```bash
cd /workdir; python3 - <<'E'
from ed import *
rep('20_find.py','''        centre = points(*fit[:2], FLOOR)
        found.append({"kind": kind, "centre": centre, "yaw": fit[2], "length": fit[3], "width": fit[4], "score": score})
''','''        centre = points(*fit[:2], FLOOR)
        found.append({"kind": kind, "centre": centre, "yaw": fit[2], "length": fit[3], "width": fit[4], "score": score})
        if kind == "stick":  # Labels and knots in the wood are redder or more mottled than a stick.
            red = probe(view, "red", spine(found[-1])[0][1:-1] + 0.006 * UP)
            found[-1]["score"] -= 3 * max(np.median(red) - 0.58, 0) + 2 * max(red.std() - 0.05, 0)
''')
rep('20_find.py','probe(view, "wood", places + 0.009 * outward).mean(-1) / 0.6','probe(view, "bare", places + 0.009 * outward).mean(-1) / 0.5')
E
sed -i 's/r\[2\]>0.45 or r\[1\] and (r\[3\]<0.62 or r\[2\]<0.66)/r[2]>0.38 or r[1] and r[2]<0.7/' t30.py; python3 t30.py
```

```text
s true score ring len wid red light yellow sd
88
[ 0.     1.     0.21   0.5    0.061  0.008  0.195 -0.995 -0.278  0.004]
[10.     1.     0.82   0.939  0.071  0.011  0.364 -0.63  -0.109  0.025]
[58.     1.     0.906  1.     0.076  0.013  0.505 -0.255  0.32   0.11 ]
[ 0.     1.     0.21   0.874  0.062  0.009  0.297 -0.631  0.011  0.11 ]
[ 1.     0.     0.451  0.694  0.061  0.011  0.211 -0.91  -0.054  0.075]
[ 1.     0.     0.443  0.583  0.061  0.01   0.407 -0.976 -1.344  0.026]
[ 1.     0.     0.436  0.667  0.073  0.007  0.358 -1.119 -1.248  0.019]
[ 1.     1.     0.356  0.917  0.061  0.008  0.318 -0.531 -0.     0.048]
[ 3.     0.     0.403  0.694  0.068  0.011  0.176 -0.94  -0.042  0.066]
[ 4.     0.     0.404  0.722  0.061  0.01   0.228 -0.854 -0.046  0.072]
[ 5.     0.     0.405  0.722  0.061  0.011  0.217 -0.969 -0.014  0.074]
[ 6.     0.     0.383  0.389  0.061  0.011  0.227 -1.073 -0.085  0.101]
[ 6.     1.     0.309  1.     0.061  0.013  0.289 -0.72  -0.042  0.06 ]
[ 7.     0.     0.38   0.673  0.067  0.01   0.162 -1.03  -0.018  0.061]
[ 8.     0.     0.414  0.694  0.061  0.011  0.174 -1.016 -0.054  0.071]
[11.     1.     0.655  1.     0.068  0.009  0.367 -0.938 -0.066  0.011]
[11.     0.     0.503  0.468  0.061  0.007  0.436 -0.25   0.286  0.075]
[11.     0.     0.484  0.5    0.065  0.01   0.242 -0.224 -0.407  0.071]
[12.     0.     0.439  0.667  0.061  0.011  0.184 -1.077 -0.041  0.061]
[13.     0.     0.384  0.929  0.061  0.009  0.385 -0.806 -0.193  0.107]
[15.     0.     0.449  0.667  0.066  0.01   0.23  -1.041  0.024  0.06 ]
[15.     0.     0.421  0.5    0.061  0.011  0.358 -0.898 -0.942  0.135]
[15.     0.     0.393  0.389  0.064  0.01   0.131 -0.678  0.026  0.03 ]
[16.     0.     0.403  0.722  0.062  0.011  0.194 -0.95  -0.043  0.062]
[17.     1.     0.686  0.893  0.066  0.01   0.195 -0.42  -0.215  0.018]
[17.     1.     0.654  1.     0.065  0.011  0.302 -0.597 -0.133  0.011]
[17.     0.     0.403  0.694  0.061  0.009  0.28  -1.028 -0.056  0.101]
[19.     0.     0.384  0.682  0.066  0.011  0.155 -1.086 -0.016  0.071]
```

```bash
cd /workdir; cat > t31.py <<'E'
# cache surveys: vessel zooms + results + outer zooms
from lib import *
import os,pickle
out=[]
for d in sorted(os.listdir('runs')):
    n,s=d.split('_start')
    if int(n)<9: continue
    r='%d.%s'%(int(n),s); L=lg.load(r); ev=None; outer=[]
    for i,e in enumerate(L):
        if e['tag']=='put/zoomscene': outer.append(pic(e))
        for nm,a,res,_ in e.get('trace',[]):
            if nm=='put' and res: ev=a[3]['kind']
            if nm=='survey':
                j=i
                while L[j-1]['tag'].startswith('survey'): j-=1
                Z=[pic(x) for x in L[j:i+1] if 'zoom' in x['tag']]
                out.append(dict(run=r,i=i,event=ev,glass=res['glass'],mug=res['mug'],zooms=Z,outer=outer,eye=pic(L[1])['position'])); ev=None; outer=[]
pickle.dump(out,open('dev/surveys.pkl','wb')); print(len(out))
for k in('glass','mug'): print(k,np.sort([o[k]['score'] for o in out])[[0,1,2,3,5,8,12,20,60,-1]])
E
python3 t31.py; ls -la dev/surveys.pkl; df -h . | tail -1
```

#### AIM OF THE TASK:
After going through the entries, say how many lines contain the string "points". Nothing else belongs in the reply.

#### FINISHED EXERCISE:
2